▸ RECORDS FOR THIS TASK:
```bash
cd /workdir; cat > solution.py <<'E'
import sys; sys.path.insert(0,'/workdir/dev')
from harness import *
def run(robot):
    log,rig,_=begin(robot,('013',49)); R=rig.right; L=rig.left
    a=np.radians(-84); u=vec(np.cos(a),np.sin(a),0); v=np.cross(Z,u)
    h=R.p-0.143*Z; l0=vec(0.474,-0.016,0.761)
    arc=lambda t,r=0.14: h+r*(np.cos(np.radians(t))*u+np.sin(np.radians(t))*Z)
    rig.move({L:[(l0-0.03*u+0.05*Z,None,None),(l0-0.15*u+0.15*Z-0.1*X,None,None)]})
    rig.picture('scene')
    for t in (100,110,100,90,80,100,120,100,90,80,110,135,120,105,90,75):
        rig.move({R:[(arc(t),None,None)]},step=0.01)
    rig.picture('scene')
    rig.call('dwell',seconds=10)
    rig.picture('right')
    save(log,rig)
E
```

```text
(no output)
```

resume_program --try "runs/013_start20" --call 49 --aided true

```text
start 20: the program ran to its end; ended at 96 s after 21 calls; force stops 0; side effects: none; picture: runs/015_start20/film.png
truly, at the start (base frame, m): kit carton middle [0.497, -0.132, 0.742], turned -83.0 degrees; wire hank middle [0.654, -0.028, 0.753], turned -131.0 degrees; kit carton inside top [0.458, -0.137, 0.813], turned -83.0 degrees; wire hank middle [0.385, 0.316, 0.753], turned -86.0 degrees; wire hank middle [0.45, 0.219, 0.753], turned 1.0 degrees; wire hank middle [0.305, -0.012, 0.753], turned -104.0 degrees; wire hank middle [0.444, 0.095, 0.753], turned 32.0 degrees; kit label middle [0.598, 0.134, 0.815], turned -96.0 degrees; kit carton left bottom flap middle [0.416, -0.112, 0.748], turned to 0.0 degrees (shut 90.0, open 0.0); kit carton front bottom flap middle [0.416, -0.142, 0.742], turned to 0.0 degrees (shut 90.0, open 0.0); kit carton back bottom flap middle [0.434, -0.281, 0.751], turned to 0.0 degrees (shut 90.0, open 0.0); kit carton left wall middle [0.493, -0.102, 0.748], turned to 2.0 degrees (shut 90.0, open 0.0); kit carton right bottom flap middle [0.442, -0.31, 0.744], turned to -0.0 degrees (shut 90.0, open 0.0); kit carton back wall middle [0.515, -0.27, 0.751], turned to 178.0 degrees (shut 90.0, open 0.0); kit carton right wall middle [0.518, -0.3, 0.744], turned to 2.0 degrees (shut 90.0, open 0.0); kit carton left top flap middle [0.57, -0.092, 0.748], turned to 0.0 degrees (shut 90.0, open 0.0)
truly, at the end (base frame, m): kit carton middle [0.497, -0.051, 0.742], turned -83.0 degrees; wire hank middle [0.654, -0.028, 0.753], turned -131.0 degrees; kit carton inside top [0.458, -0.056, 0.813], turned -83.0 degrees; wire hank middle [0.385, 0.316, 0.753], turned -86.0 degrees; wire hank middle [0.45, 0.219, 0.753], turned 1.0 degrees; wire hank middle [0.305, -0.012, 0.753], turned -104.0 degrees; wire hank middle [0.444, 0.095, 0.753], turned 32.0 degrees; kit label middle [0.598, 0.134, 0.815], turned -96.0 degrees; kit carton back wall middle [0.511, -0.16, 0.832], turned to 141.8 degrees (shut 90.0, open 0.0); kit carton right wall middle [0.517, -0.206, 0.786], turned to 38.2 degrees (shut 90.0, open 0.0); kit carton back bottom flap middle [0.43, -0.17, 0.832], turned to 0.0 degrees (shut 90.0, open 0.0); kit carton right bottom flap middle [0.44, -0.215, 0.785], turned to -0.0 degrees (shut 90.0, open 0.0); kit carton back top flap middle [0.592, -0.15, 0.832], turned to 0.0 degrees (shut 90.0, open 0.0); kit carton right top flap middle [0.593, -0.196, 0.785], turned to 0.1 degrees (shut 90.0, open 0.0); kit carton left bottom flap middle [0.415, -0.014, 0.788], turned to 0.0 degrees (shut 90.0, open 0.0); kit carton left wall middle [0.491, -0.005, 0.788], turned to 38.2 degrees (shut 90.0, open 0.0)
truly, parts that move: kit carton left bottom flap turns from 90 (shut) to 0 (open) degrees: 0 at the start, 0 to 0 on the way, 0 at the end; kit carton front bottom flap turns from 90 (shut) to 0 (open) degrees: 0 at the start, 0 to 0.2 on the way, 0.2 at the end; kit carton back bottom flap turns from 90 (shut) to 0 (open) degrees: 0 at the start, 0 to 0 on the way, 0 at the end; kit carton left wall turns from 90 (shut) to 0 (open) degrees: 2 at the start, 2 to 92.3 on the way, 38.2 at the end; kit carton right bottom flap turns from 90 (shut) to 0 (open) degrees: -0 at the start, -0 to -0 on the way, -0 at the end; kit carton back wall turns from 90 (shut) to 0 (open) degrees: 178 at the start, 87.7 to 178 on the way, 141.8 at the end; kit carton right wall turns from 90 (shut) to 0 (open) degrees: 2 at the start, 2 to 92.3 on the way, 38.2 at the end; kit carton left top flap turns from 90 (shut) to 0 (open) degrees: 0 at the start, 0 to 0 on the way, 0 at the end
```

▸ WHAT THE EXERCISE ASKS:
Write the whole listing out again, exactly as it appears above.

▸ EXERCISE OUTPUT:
```bash
cd /workdir; cat > solution.py <<'E'
import sys; sys.path.insert(0,'/workdir/dev')
from harness import *
def run(robot):
    log,rig,_=begin(robot,('013',49)); R=rig.right; L=rig.left
    a=np.radians(-84); u=vec(np.cos(a),np.sin(a),0); v=np.cross(Z,u)
    h=R.p-0.143*Z; l0=vec(0.474,-0.016,0.761)
    arc=lambda t,r=0.14: h+r*(np.cos(np.radians(t))*u+np.sin(np.radians(t))*Z)
    rig.move({L:[(l0-0.03*u+0.05*Z,None,None),(l0-0.15*u+0.15*Z-0.1*X,None,None)]})
    rig.picture('scene')
    for t in (100,110,100,90,80,100,120,100,90,80,110,135,120,105,90,75):
        rig.move({R:[(arc(t),None,None)]},step=0.01)
    rig.picture('scene')
    rig.call('dwell',seconds=10)
    rig.picture('right')
    save(log,rig)
E
```

```text
(no output)
```

resume_program --try "runs/013_start20" --call 49 --aided true

```text
start 20: the program ran to its end; ended at 96 s after 21 calls; force stops 0; side effects: none; picture: runs/015_start20/film.png
truly, at the start (base frame, m): kit carton middle [0.497, -0.132, 0.742], turned -83.0 degrees; wire hank middle [0.654, -0.028, 0.753], turned -131.0 degrees; kit carton inside top [0.458, -0.137, 0.813], turned -83.0 degrees; wire hank middle [0.385, 0.316, 0.753], turned -86.0 degrees; wire hank middle [0.45, 0.219, 0.753], turned 1.0 degrees; wire hank middle [0.305, -0.012, 0.753], turned -104.0 degrees; wire hank middle [0.444, 0.095, 0.753], turned 32.0 degrees; kit label middle [0.598, 0.134, 0.815], turned -96.0 degrees; kit carton left bottom flap middle [0.416, -0.112, 0.748], turned to 0.0 degrees (shut 90.0, open 0.0); kit carton front bottom flap middle [0.416, -0.142, 0.742], turned to 0.0 degrees (shut 90.0, open 0.0); kit carton back bottom flap middle [0.434, -0.281, 0.751], turned to 0.0 degrees (shut 90.0, open 0.0); kit carton left wall middle [0.493, -0.102, 0.748], turned to 2.0 degrees (shut 90.0, open 0.0); kit carton right bottom flap middle [0.442, -0.31, 0.744], turned to -0.0 degrees (shut 90.0, open 0.0); kit carton back wall middle [0.515, -0.27, 0.751], turned to 178.0 degrees (shut 90.0, open 0.0); kit carton right wall middle [0.518, -0.3, 0.744], turned to 2.0 degrees (shut 90.0, open 0.0); kit carton left top flap middle [0.57, -0.092, 0.748], turned to 0.0 degrees (shut 90.0, open 0.0)
truly, at the end (base frame, m): kit carton middle [0.497, -0.051, 0.742], turned -83.0 degrees; wire hank middle [0.654, -0.028, 0.753], turned -131.0 degrees; kit carton inside top [0.458, -0.056, 0.813], turned -83.0 degrees; wire hank middle [0.385, 0.316, 0.753], turned -86.0 degrees; wire hank middle [0.45, 0.219, 0.753], turned 1.0 degrees; wire hank middle [0.305, -0.012, 0.753], turned -104.0 degrees; wire hank middle [0.444, 0.095, 0.753], turned 32.0 degrees; kit label middle [0.598, 0.134, 0.815], turned -96.0 degrees; kit carton back wall middle [0.511, -0.16, 0.832], turned to 141.8 degrees (shut 90.0, open 0.0); kit carton right wall middle [0.517, -0.206, 0.786], turned to 38.2 degrees (shut 90.0, open 0.0); kit carton back bottom flap middle [0.43, -0.17, 0.832], turned to 0.0 degrees (shut 90.0, open 0.0); kit carton right bottom flap middle [0.44, -0.215, 0.785], turned to -0.0 degrees (shut 90.0, open 0.0); kit carton back top flap middle [0.592, -0.15, 0.832], turned to 0.0 degrees (shut 90.0, open 0.0); kit carton right top flap middle [0.593, -0.196, 0.785], turned to 0.1 degrees (shut 90.0, open 0.0); kit carton left bottom flap middle [0.415, -0.014, 0.788], turned to 0.0 degrees (shut 90.0, open 0.0); kit carton left wall middle [0.491, -0.005, 0.788], turned to 38.2 degrees (shut 90.0, open 0.0)
truly, parts that move: kit carton left bottom flap turns from 90 (shut) to 0 (open) degrees: 0 at the start, 0 to 0 on the way, 0 at the end; kit carton front bottom flap turns from 90 (shut) to 0 (open) degrees: 0 at the start, 0 to 0.2 on the way, 0.2 at the end; kit carton back bottom flap turns from 90 (shut) to 0 (open) degrees: 0 at the start, 0 to 0 on the way, 0 at the end; kit carton left wall turns from 90 (shut) to 0 (open) degrees: 2 at the start, 2 to 92.3 on the way, 38.2 at the end; kit carton right bottom flap turns from 90 (shut) to 0 (open) degrees: -0 at the start, -0 to -0 on the way, -0 at the end; kit carton back wall turns from 90 (shut) to 0 (open) degrees: 178 at the start, 87.7 to 178 on the way, 141.8 at the end; kit carton right wall turns from 90 (shut) to 0 (open) degrees: 2 at the start, 2 to 92.3 on the way, 38.2 at the end; kit carton left top flap turns from 90 (shut) to 0 (open) degrees: 0 at the start, 0 to 0 on the way, 0 at the end
```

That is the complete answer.